The advisory committee decided not to recommend approval for the agent at the time. As a result, the FDA review process for aducanumab is ongoing. A decision regarding the approval of the Biologics License Application for the agent is now expected by June 7, 2021, according to a new release issued by Biogen, the maker of aducanumab, following the advisory committee meeting.
A viewpoint published in JAMA earlier this month examined different aspects of the FDA’s decision not to recommend approval for aducanumab. The authors looked at the conflicting evidence and the determination of futility in the two “nearly identically designed” phase 3 double-blind, placebo-controlled randomized clinical trials of high-dose and low-dose aducanumab.

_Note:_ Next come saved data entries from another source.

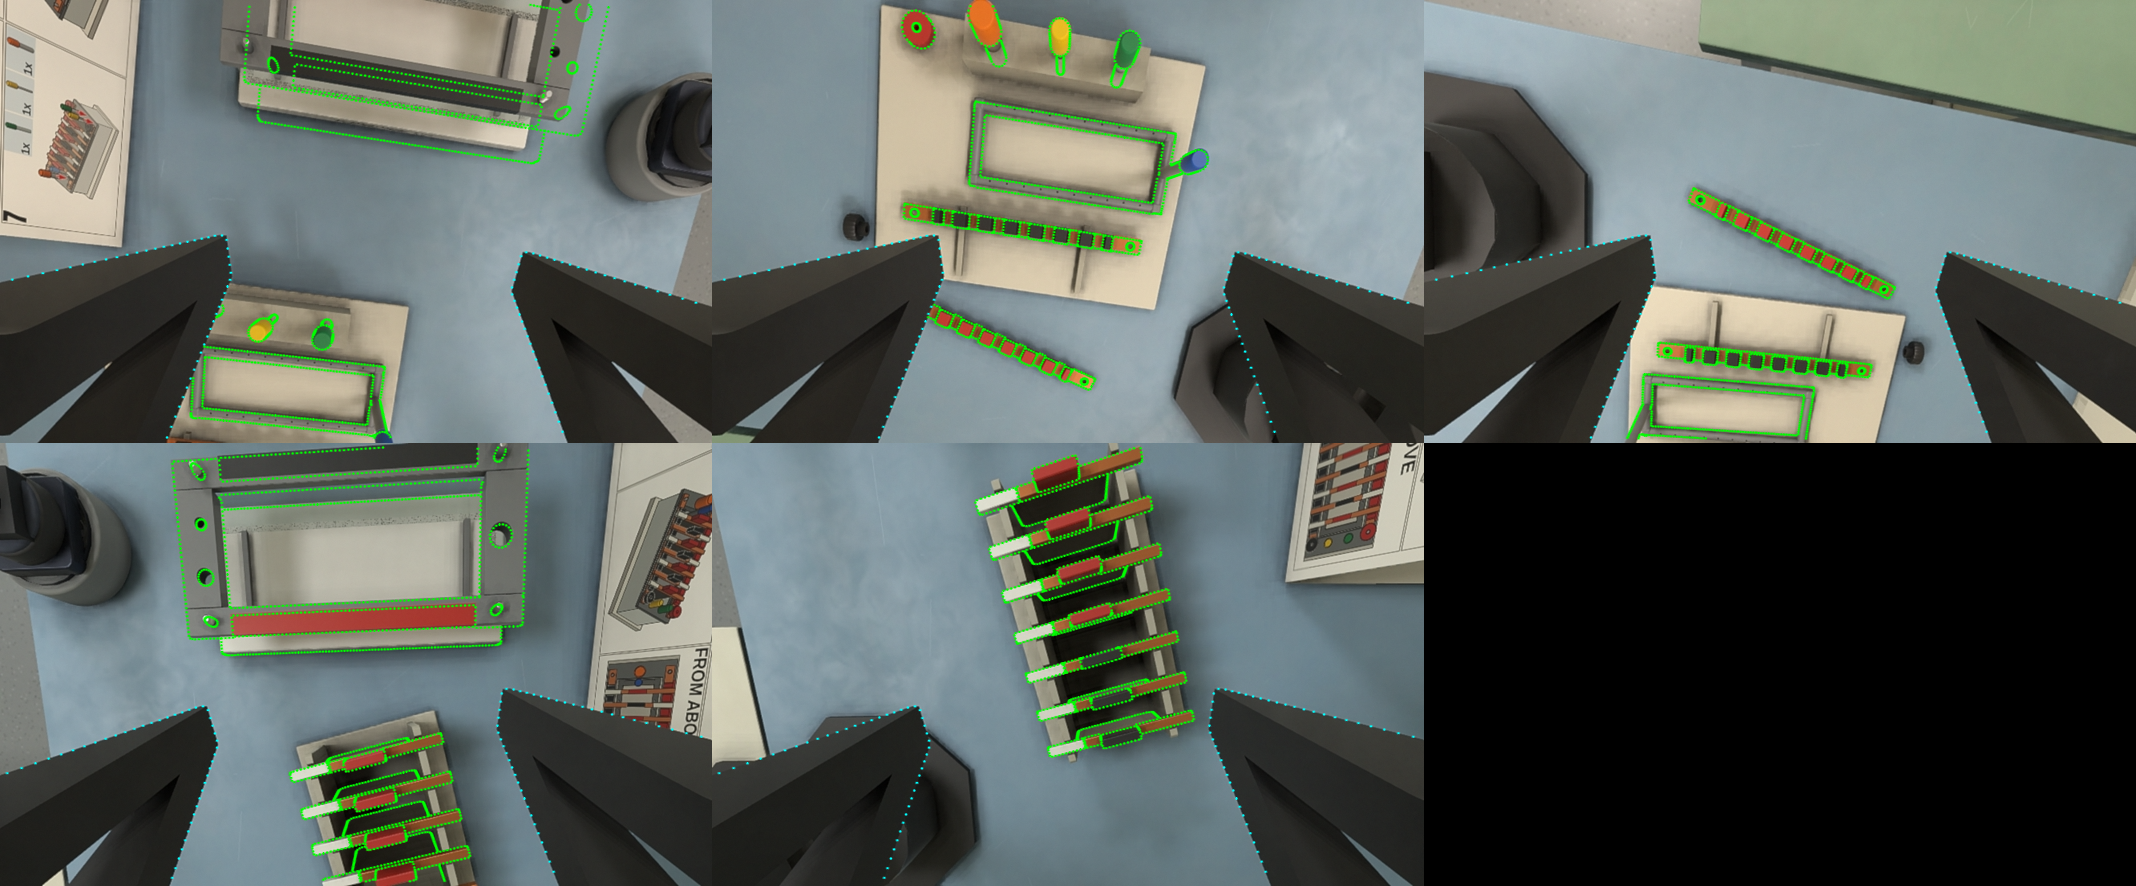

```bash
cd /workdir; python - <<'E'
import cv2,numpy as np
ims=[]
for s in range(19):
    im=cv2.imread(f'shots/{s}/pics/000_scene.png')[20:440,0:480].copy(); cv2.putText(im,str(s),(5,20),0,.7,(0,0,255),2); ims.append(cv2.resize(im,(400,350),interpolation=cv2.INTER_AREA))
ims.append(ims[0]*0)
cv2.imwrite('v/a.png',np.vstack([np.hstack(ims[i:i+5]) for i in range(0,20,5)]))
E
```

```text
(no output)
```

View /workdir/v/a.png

They also examined the ability of a single trial to enable the FDA to approve a new drug and whether post hoc analyses could explain why the results from the two aducanumab trials differed.
Healio Neurology spoke with G. Caleb Alexander, MD, MS, professor of epidemiology and medicine at Johns Hopkins Bloomberg School of Public Health, founding codirector of the Center for Drug Safety and Effectiveness and principal investigator of the Johns Hopkins-FDA Center of Excellence in Regulatory Science and Innovation, about the viewpoint that he coauthored to learn more about the questions related to aducanumab.
Healio Neurology: What prompted this publication?
Alexander: AD is a common and costly disease and can be devastating for patients and their loved ones alike. Because of this, it should come as no surprise that there has been enormous interest in aducanumab, especially because of the drug’s unusual regulatory history. My coauthors and I all served on an FDA advisory committee that evaluated the evidence supporting aducanumab’s review and we felt there was an important opportunity to synthesize the evidence and consider its scientific and regulatory importance.
Healio Neurology: Can you provide an overview of your main points?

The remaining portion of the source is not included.